Alain Bazot
Président de l'UFC-Que Choisir
Alors que l’inflation met sous tension le budget des ménages, Bruno Le Maire a annoncé en grande pompe ce mardi avoir obtenu de la Fédération bancaire française (FBF) l’instauration d’un « bouclier sur les frais bancaires ». Cet accord constitue pourtant un cautionnement de leurs pratiques de tarification outrancières, bien en deçà d’un plafonnement légal et global pour tous des frais d’incidents que l’UFC-Que Choisir appelle de ses vœux et qui est désormais soutenu par des parlementaires de tous bords.
Dans un contexte où la cherté des frais bancaires alimente la dégradation du pouvoir d’achat, les annonces du Ministre de l’Économie pourraient prêter à sourire… si les difficultés des ménages à boucler leurs fins de mois n’allaient pas en s’aggravant. Jugez vous-même.
L’engagement négocié par le Ministre avec la profession bancaire prévoit un gel des tarifs les plus courants (cotisation carte bancaire, frais d’incidents bancaires, etc.) dans le cadre d’une hausse globale des frais limitée à 2 % en 2023. Comment s’en satisfaire alors que cette annonce vient, en réalité, sanctuariser les marges exorbitantes (86 % en moyenne) qu’elle pratique sur les 13 millions de consommateurs dont le solde du compte tombe dans le rouge au moins une fois par an ? À titre illustratif, rappelons que les frais de rejet de prélèvement (refus de la banque d’honorer pour le client une facture d’électricité, par exemple) coûtent pas moins de 20 euros par opération, un montant 17 fois plus élevé qu’en Allemagne.

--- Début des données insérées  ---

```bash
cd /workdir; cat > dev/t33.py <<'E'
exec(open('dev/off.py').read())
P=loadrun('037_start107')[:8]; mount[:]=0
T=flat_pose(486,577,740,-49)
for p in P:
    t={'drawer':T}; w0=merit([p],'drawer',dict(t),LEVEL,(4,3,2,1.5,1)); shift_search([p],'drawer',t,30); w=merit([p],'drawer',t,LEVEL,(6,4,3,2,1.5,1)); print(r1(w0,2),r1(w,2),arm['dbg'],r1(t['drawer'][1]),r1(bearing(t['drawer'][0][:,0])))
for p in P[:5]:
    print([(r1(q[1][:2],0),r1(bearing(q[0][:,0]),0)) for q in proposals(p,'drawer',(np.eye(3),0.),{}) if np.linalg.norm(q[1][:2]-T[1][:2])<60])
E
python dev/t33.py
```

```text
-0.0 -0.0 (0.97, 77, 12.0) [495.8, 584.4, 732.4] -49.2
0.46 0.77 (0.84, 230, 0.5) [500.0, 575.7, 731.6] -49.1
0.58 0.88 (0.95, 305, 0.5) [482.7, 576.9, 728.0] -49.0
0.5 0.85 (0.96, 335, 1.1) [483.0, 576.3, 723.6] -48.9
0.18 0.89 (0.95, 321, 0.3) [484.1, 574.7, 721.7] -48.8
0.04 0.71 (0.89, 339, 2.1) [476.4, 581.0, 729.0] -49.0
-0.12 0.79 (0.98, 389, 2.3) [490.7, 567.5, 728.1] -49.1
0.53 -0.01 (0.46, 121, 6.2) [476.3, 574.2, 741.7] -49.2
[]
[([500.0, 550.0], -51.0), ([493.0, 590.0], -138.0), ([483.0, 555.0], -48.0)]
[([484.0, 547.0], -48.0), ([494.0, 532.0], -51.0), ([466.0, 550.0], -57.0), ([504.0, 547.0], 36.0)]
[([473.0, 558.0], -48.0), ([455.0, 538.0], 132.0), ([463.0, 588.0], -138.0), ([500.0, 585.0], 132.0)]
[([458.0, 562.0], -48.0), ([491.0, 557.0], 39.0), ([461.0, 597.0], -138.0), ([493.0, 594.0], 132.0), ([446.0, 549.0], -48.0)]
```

Si cela n’était pas suffisant, le Ministre feint de se satisfaire d’annonces minimalistes à l’intention des plus fragiles. En effet, l’accord prévoit une baisse de 2 euros par mois des cotisations des 690 000 consommateurs équipés de l’offre spécifique dédiée à cette population, un montant très modeste en comparaison avec les 118 euros de frais d’incidents dont ils s’acquittent chaque année… et une obole quand on sait que les profits des cinq principaux groupes bancaires de l’Hexagone ont atteint plus de 30 milliards d’euros en 2021. En outre, cette négociation ne revient pas davantage sur l’inacceptable liberté laissée aux banques de définir de manière discrétionnaire les publics qu’elles jugent « fragiles » avec à la clé de nombreux clients qui se voient privés d’un plafonnement de leur frais.
L’accord négocié à Bercy a donc tout d’une mascarade. Face à l’urgence de la crise de l’inflation, je compte sur l’action déterminée des parlementaires pour faire entendre raison à l’exécutif. Alors qu’ils ont obtenu à l’occasion de la loi pouvoir d’achat la suppression des doublons de rejet de prélèvement qui grèvent indûment le budget des consommateurs de 400 millions d’euros par an, j’attends d’eux qu’ils maintiennent la pression. À cet égard, je ne peux que me réjouir qu’à l’Assemblée nationale et au Sénat, le plafonnement global des frais d’incidents bancaires pour tous, une mesure demandée de longue date par l’UFC-Que Choisir, soit désormais soutenu par des représentants de la majorité et des oppositions.